Friday, January 28, 2011

Chapter 6.9: Serenade Me Romeo

So, instead of working on the small pile of homework I have to do this weekend (which would be the smart thing to do) or go out and do something (but I'm already in my comfy PJs!) I decided to start researching if there was a scientific reason why women are attracted to musicians. I know it works on my sister and I must admit, a guy who plays music well or sings is kind of a weakness for me.

Doesn't hurt to be Harry Freakin' Potter.

Well, unfortunately there is not really a scientific reason to be blamed (although I found an article on a men's magazine site that talks about why women are attracted to vampires. And it tells men how they can compete with the vampire's allure). But I found a WikiHow article on How to Date a Musician. No, seriously.

I did look around on some forums with a thread concerning this topic, but some of the posts seemed a little bitter. They made a little sense, but still it sounded bitter. "Women love musicians because they think they can get them backstage." Some women, maybe, but not all of us. "Most women are easy and they enjoy being able to say 'I slept with the drummer in that one band'" Yeah, that doesn't sound bitter.

One kind of plausible reason is that we want a song written about us. This is not necessarily true about all women (for example, that's not the sole reason I would date a guy), but I can see the draw of that. It's like when a guy writes a poem for you; it's just a nice way to be show that he cares.

Another reason is that the ability to play an instrument is unique. Not everyone has that ability, just like not everyone can create art or compute complicated sums in their heads. It's a gift. And I can see where this is part of the allure. Creative abilities are precious and only those with creative capabilities (even if they just have a small about of ability) can really understand each other.

You also have a little bit of the bad boy element. Not every musician is a bad boy, but there is an element of danger to them, whether it be because they aren't financially stable or because they're on a fast track. And it doesn't happen with all musicians (certainly not the ones I tend to fall for) but there's often the risk of drugs or intense amounts of alcohol. Maybe some women have a savior complex.
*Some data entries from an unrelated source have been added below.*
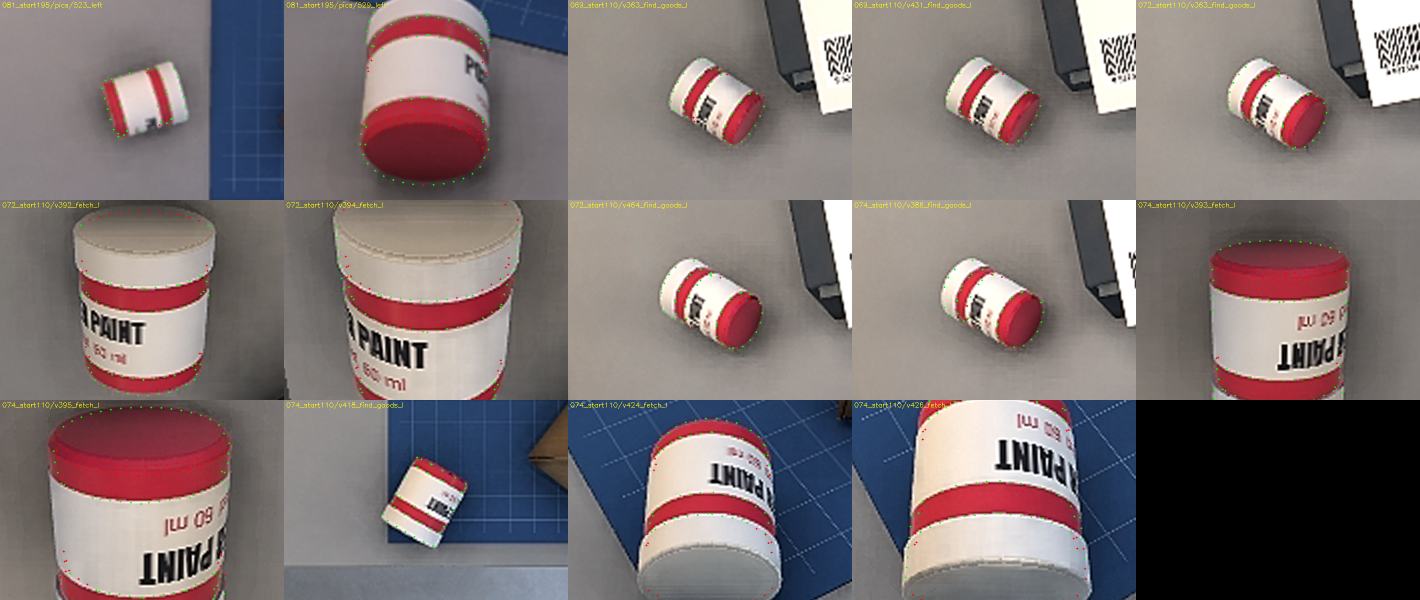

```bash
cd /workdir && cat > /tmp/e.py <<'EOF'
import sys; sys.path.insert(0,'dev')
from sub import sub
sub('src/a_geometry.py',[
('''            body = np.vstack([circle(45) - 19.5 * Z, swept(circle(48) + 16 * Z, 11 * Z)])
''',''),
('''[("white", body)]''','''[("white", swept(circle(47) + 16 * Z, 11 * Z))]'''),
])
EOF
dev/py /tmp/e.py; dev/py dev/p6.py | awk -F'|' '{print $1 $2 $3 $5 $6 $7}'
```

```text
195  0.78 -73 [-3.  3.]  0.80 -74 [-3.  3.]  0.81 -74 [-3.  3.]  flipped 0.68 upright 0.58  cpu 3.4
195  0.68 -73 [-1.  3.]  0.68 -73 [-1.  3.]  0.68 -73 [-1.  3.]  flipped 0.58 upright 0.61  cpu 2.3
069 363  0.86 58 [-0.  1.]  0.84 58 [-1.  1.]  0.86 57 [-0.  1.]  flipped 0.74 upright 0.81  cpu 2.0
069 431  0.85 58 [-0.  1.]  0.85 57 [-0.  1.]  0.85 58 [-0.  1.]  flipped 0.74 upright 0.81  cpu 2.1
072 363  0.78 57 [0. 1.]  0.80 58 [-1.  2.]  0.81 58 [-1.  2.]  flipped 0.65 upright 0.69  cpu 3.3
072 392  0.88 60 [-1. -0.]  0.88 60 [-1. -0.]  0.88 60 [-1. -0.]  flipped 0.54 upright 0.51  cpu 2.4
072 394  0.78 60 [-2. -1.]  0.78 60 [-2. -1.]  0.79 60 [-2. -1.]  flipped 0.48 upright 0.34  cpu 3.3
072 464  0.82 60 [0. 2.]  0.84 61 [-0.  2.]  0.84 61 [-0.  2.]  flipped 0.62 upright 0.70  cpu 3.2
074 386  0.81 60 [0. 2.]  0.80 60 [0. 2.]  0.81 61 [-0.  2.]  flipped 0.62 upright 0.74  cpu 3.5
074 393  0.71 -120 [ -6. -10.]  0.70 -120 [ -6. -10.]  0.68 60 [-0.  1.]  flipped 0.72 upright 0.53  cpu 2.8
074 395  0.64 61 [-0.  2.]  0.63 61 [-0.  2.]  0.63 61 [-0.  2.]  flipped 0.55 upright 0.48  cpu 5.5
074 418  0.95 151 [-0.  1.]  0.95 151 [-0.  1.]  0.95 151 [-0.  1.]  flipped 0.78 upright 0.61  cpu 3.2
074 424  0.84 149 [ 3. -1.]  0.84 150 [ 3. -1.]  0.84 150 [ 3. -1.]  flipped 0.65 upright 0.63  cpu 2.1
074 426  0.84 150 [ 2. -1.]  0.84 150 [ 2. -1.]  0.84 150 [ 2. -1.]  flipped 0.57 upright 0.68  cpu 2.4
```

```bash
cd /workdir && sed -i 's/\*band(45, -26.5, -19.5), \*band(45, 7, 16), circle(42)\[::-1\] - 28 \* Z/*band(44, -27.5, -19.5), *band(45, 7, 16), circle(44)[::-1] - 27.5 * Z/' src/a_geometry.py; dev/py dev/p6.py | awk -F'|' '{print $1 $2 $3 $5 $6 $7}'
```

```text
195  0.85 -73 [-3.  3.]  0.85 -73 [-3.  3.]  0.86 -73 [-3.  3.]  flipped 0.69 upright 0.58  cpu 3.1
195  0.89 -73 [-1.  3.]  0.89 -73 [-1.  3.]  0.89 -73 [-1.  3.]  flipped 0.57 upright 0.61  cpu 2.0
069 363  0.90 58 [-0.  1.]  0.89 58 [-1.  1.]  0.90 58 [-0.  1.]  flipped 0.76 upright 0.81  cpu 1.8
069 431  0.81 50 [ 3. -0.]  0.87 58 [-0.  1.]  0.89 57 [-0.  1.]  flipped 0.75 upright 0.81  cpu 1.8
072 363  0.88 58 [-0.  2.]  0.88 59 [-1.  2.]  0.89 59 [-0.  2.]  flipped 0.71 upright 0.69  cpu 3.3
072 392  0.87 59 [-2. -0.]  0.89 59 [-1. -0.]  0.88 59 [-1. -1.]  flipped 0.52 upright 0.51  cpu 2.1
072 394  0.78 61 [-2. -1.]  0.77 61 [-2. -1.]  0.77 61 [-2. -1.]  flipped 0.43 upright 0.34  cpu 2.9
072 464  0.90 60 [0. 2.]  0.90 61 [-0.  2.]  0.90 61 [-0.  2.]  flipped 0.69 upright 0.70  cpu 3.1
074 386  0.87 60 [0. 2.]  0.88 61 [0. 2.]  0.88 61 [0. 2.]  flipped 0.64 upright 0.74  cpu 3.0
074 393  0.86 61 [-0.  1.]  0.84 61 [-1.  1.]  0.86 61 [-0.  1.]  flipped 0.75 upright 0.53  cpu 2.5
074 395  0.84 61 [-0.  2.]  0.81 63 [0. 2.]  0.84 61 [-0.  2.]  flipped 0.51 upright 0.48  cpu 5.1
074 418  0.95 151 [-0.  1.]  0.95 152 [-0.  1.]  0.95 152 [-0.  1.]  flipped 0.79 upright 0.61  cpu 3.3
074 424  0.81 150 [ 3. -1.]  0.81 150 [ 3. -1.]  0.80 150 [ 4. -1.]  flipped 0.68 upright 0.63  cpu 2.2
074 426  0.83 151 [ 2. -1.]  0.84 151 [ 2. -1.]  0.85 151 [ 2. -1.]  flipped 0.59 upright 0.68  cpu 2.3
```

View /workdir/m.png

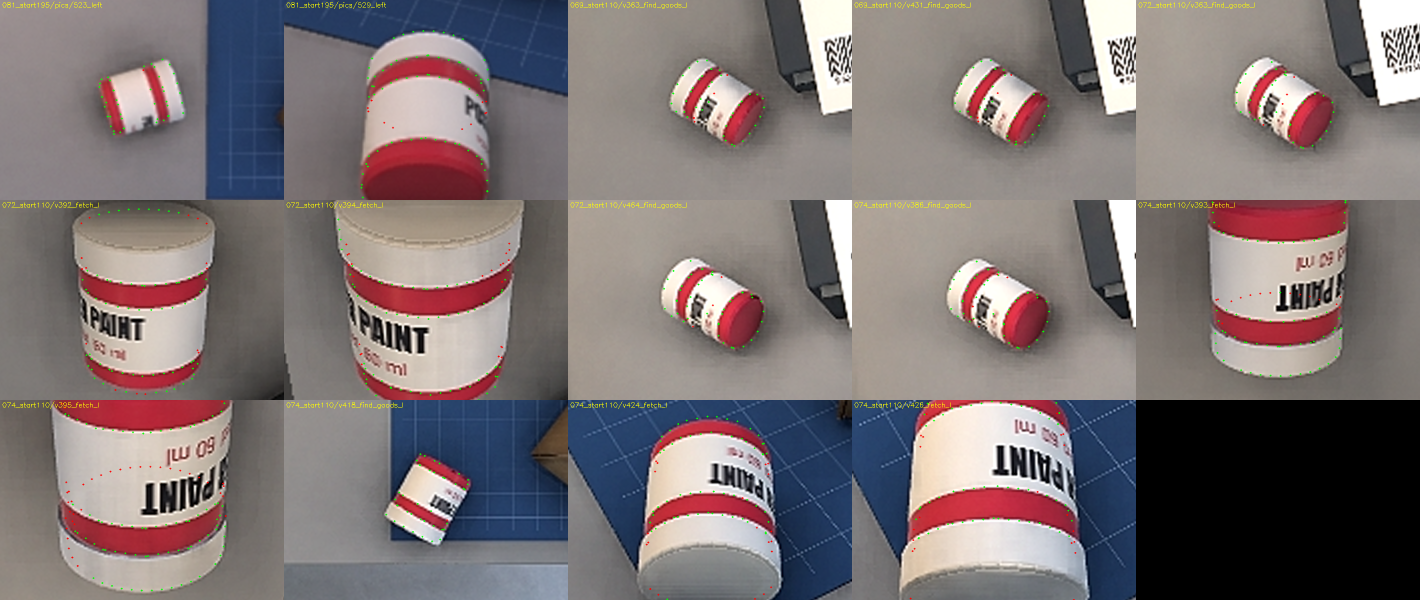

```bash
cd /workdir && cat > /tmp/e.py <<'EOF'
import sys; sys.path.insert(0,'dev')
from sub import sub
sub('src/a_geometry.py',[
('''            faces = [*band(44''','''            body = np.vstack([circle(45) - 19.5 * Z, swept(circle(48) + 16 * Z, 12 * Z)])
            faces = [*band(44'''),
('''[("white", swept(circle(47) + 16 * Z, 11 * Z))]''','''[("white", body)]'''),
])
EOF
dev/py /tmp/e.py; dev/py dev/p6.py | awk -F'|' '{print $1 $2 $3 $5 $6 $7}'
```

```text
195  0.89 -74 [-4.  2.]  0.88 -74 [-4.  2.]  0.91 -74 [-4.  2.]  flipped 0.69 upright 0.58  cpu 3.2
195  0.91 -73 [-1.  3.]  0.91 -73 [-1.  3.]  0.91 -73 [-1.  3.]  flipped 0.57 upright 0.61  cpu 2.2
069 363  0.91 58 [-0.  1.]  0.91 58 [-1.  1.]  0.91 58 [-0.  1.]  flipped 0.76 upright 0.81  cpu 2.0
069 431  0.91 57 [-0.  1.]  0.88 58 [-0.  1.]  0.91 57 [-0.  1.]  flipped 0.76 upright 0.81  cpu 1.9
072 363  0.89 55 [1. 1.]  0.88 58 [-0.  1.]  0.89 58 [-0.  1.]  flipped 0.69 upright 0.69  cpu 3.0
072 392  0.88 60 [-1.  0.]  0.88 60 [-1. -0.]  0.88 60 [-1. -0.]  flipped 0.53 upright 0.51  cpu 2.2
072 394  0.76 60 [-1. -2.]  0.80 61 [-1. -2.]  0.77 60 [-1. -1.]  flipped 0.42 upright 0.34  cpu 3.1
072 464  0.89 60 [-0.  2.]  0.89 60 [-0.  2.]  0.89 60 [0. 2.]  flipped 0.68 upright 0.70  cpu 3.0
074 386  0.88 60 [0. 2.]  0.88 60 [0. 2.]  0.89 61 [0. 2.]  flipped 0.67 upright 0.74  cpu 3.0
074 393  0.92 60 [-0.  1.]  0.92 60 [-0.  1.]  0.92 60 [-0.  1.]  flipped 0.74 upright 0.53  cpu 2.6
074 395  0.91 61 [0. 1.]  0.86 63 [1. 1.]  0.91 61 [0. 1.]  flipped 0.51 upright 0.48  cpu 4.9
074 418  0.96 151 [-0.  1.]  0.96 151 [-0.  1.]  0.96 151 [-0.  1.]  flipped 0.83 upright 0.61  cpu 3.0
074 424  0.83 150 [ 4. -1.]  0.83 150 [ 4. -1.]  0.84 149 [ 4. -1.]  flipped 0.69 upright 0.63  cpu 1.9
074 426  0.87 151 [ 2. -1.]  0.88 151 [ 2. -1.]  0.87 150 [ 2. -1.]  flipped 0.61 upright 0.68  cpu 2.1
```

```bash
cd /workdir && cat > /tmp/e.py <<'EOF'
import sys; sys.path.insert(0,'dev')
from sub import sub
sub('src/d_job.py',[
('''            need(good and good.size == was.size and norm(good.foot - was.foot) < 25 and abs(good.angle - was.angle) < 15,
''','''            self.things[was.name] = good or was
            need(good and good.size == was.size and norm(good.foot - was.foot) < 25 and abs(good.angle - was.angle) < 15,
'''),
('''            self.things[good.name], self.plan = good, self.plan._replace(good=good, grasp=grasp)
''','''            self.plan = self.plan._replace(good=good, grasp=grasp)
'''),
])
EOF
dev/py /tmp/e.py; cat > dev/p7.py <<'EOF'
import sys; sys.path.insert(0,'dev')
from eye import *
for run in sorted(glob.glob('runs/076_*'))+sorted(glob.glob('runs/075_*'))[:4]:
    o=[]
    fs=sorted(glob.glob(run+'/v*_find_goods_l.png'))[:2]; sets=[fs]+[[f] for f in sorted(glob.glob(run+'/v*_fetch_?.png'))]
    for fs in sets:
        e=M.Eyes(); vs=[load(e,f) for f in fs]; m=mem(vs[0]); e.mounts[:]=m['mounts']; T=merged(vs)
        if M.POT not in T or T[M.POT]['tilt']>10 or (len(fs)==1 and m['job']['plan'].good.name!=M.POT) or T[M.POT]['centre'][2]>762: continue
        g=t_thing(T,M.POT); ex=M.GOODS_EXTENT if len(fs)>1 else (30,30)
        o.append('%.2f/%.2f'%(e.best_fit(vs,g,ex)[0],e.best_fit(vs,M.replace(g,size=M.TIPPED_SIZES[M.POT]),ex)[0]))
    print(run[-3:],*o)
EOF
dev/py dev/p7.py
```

And let's face it, confidence is sexy. And it takes a hell of a lot of confidence to get up in front of a large number of people and show your talents. I know that I still have trouble doing this and I love my writing and believe myself to be a half decent singer. So anyone who can stand on stage without wanting to pass out has my applause.

And, yeah, it's partly because I want someone to serenade me. Plus, personally I am a music lover, mostly because I am a lyric nut and I have a belief in the power of certain music. And I love a good cheesy pop ballad with a good beat every now and then. Pop Goes My Heart Anyone?

These guys are kind of awesome

Monday, January 24, 2011

Chapter 6.8: College Time (And A Special Guest Appearance)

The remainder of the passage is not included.